Prestack Split-Step Migration

Figure B.1: Flowcharts for prestack split-step modeling and migration. $\mathcal{F}$ , $\mathcal{F}^{-1}$ , $\mathcal{P}$ , and $\mathcal{C}$ denote the Fourier transform, the inverse Fourier transform, the phase shift operator, and the phase correction operator, respectively (see text for details). (a) The source wavefield $P(x,z,\omega)$ is propagated from the surface of the earth to depth $z$ in steps $\Delta z$ . (b) At each depth $z$ of the earth, a reflected wave is generated by $m(x,z)P(x,z,\omega)$ , where $m(x,z)$ is a reflectivity model. The wave is then propagated upward to the surface $z=0$ . The total reflected wavefield $R(x,z,\omega)$ consists of the superposition of the reflected and propagated waves originating from below. The total reflected wavefield collected at the surface is the data, i.e., $R(x,z=0,\omega) \equiv D(x,z=0,\omega)$ . (c) The data are then downward continued from the surface back to depth $z$ in steps $\Delta z$ . Finally, the migration image $I(x,z)$ (not shown) is constructed by applying the imaging condition: $I(x,z) = \sum_{\omega}P^*(x,z,\omega) D(x,z,\omega)$ , or $I(x,z) = 2\sum_{\omega>0} \textrm{Re} \{ P^*(x,z,\omega) D(x,z,\omega) \}$ , assuming the DC component is 0.
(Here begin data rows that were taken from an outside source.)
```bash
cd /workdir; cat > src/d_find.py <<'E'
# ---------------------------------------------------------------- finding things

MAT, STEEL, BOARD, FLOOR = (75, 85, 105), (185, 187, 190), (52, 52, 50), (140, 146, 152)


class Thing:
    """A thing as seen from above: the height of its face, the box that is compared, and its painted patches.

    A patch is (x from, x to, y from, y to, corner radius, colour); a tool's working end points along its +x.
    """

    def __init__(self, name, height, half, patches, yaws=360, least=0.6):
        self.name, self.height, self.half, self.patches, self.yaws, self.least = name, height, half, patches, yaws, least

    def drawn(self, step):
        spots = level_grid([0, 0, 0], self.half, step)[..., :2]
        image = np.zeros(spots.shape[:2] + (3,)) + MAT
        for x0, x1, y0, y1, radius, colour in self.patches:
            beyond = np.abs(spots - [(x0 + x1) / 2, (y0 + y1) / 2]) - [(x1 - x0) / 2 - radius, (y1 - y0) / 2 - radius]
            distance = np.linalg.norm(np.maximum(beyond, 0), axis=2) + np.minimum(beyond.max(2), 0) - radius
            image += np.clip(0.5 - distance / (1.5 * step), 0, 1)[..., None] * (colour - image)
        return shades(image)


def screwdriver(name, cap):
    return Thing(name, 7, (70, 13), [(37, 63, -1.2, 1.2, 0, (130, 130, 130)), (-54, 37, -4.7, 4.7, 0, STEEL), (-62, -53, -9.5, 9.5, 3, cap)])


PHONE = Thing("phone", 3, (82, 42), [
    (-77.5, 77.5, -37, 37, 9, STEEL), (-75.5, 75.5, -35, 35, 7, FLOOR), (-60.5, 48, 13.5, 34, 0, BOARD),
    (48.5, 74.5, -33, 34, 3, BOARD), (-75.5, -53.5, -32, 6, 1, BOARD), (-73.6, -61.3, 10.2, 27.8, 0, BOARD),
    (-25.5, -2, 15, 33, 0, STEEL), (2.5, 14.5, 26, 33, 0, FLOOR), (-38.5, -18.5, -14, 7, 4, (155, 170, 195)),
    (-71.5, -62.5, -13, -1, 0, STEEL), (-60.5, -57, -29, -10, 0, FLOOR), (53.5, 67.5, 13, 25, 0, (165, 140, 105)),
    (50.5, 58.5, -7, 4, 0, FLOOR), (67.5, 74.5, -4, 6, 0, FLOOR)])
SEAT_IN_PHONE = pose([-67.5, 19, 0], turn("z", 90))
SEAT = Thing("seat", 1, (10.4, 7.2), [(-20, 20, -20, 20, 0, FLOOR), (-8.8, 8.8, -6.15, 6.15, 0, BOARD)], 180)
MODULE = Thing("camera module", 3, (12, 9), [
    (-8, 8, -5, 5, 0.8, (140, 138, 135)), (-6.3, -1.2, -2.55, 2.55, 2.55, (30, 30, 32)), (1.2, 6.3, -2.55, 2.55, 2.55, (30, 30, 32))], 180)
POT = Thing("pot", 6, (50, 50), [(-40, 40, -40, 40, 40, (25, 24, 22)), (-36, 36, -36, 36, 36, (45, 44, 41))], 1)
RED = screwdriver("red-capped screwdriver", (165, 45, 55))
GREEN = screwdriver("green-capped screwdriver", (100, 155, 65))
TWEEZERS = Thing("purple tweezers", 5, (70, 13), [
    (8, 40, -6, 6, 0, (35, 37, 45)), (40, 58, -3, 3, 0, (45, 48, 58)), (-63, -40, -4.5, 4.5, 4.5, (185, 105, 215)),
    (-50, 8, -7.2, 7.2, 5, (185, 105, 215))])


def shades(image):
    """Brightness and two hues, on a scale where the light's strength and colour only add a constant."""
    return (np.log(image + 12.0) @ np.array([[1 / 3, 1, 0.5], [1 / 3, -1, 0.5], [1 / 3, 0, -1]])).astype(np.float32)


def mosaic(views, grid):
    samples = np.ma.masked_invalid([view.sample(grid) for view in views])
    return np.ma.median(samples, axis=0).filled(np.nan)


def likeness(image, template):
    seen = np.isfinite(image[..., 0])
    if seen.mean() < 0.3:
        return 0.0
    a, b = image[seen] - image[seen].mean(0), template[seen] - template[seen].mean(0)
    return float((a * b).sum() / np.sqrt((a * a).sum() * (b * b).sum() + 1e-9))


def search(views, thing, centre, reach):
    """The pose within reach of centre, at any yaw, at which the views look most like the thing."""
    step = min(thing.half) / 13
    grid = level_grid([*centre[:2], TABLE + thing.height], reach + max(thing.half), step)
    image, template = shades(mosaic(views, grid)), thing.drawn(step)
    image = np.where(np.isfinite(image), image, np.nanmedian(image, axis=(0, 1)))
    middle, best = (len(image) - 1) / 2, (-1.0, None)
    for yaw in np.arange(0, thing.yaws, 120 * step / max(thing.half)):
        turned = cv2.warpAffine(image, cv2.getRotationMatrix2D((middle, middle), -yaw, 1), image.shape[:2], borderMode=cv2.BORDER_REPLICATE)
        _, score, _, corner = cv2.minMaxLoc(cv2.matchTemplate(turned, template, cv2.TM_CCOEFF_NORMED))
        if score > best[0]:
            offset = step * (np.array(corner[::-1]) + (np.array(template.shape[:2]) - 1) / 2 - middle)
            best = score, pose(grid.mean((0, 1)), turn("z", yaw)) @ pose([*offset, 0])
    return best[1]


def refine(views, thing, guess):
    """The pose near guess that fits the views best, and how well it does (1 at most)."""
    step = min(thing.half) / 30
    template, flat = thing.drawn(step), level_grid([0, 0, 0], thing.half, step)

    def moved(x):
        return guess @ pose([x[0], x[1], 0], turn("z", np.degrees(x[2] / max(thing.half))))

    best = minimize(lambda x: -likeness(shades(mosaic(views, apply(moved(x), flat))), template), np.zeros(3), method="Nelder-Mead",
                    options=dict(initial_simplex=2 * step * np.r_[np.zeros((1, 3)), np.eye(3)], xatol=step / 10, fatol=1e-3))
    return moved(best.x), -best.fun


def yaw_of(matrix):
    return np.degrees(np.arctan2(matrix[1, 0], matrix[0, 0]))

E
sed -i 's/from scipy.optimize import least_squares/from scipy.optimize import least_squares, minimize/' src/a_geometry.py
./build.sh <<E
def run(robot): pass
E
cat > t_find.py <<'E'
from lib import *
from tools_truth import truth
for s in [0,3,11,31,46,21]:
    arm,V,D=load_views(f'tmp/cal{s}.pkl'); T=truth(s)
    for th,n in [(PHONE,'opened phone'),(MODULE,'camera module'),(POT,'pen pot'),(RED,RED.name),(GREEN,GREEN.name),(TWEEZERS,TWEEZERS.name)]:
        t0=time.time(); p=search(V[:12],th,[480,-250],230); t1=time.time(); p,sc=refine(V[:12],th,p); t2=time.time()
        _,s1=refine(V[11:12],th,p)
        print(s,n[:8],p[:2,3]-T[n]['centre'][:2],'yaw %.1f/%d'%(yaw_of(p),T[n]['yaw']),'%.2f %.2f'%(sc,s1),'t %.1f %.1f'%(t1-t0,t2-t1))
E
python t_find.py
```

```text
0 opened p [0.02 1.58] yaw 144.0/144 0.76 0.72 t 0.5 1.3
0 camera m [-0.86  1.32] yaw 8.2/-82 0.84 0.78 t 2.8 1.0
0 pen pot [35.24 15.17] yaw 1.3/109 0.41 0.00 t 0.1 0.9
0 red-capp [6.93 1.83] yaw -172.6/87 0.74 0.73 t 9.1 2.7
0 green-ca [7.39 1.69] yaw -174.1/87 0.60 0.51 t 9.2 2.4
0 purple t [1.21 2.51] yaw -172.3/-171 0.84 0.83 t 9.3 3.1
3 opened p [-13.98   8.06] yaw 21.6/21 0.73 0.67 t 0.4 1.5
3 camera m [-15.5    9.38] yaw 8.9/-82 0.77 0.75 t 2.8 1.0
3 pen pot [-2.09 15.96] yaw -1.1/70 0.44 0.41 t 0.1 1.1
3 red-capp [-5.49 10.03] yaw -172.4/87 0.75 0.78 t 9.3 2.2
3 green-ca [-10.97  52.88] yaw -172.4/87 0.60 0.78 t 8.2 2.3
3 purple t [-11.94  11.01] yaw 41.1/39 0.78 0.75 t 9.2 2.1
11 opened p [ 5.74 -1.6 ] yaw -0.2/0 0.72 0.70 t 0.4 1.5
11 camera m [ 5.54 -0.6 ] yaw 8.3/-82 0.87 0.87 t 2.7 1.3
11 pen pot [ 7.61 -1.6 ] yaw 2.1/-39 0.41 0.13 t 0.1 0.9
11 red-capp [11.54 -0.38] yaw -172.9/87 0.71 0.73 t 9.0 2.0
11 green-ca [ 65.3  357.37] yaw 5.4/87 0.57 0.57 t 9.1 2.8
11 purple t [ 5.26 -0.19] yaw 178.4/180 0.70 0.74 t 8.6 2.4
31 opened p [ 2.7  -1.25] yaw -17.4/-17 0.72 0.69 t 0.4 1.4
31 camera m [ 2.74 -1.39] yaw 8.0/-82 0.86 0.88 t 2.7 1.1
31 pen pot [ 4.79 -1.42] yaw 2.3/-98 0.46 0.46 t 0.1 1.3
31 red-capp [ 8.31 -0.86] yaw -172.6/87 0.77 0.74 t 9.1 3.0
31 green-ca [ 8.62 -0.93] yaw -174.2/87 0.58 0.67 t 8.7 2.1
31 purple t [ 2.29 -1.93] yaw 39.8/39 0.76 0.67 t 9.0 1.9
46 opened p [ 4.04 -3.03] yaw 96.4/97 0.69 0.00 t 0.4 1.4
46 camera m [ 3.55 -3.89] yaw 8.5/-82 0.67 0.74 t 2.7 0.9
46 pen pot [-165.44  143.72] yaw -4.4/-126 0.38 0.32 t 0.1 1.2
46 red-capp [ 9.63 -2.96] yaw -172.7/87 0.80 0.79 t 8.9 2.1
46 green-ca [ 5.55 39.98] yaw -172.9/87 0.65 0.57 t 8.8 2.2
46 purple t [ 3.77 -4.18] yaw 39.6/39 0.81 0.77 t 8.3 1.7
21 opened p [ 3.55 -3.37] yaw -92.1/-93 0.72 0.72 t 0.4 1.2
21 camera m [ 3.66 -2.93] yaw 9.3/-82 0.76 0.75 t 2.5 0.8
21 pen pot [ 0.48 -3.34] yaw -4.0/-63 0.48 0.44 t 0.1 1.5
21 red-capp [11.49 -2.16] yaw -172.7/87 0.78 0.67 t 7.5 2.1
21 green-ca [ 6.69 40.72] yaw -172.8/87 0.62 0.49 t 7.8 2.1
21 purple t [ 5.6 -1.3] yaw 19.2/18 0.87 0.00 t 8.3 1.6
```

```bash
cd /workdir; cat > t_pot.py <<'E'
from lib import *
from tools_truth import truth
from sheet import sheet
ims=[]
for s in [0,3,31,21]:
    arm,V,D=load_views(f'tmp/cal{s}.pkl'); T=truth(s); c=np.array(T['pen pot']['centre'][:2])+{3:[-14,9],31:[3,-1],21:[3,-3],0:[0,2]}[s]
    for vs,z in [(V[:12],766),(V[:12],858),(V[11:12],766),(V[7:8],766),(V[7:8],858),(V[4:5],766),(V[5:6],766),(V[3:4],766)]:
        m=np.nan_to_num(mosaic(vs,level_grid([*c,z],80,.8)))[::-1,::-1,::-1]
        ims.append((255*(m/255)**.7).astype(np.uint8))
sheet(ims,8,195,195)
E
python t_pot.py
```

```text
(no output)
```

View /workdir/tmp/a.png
The steps of prestack split-step migration are described in the flowcharts shown in Figure B.1. This presentation closely follows Kuehl and Sacchi (1999), and is included here for convenience because analysis of computational complexity refers to it.

Consider first the forward propagation of a wavefield. The split-step operator $\mathcal{L}$ per layer can be decomposed into a succession of four linear operators $\mathcal{F}$ , $\mathcal{P}$ , $\mathcal{F}^{-1}$ , and $\mathcal{C}$ . First, the seismic wavefield $P(x,z,\omega)$ at $z$ is transformed to the wavenumber $k_x$ domain by the Fourier operator $\mathcal{F}$ . Second, the phase-shift operator $\mathcal{P}$ is applied to the wavefield in the $(k_x,\omega)$ domain:

$$P_1(k_x,z,\omega) = P(k_x,z,\omega)e^{-i\Delta z\sqrt{(\omega u_0)^2 - k_x^2}},$$ (7.1)
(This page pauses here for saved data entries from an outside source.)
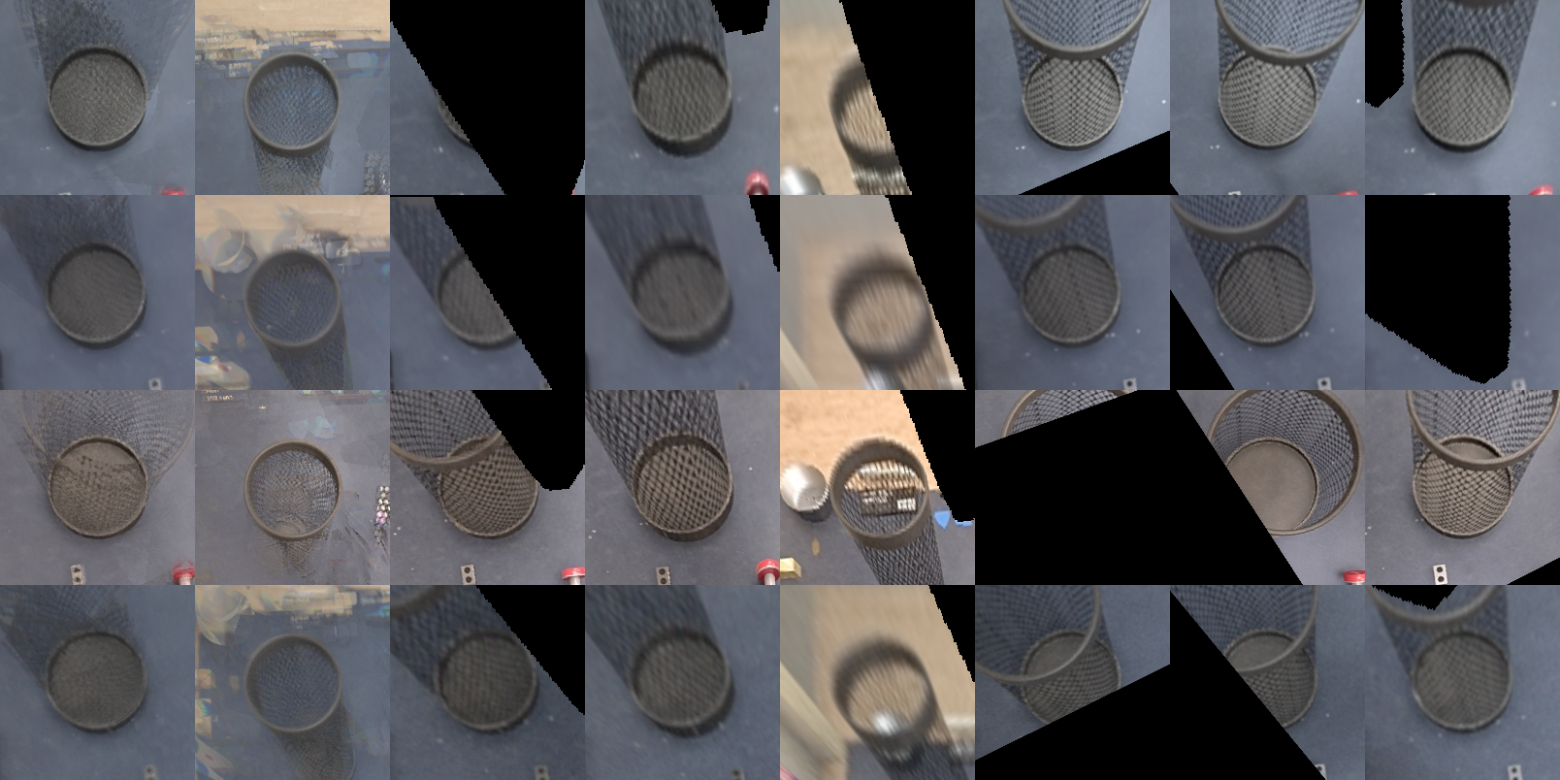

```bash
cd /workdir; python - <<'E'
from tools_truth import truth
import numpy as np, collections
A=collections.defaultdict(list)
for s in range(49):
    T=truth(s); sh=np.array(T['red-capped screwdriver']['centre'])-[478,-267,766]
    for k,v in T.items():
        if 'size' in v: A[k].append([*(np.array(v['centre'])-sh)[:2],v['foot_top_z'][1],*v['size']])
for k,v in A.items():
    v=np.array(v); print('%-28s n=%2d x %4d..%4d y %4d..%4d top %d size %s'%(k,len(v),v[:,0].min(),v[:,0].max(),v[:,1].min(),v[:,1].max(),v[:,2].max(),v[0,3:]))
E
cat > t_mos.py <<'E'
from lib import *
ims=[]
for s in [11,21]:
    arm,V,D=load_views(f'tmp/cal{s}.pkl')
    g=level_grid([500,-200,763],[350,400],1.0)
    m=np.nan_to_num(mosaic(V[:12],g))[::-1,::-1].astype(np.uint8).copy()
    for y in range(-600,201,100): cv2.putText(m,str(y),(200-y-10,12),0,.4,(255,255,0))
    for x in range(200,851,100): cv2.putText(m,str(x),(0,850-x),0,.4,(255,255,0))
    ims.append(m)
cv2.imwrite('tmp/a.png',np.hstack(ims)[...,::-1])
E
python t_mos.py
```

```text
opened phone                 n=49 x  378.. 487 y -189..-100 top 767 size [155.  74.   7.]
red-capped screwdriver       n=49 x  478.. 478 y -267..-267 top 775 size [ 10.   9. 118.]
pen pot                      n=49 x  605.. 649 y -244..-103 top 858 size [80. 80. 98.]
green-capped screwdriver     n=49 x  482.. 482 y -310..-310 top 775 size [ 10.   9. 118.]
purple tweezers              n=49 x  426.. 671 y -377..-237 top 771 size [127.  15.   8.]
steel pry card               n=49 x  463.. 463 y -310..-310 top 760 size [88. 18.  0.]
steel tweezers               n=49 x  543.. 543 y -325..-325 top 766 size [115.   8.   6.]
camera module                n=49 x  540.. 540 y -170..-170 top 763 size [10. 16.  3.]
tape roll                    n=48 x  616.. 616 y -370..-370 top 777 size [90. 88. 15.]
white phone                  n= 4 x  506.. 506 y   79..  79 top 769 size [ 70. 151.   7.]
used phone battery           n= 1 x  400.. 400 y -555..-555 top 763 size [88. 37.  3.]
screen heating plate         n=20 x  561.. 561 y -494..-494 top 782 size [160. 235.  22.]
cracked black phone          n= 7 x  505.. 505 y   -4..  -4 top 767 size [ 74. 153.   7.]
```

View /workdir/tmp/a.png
where $u_0$ is the mean slowness for the current layer. Third, $P_1(k_x,z,\omega)$ is transformed to the space $x$ domain by the inverse Fourier operator $\mathcal{F}^{-1}$ . Fourth, the phase correction operator $\mathcal{C}$ is applied in the $(x,\omega)$ domain. This accounts for the lateral slowness variation $\Delta u(x) = u(x) - u_0$ :

$$P(x,z+\Delta z,\omega) = P_1(x,z,\omega) e^{-i\omega\Delta z\Delta u(x)}.$$ (7.2)

Altogether, it is given that

$$\mathcal{L} = \mathcal{C}\mathcal{F}^{-1}\mathcal{P}\mathcal{F},$$ (7.3)

of which the adjoint is

$$\mathcal{L}^\dagger = \mathcal{F}^\dagger \mathcal{P}^\dagger {\mathcal{F}^{-1}}^\dagger \mathcal{C}^\dagger$$

$$= \mathcal{F}^{-1} \mathcal{P}^* \mathcal{F} \mathcal{C}^*,$$ (7.4)

The adjoint operator $\mathcal{L}^\dagger$ applies to the case of `backward propagation', or downward continuation of the data, as illustrated in Figure B.1(c). This ensures that the migration operator is the adjoint of the forward modeling counterpart.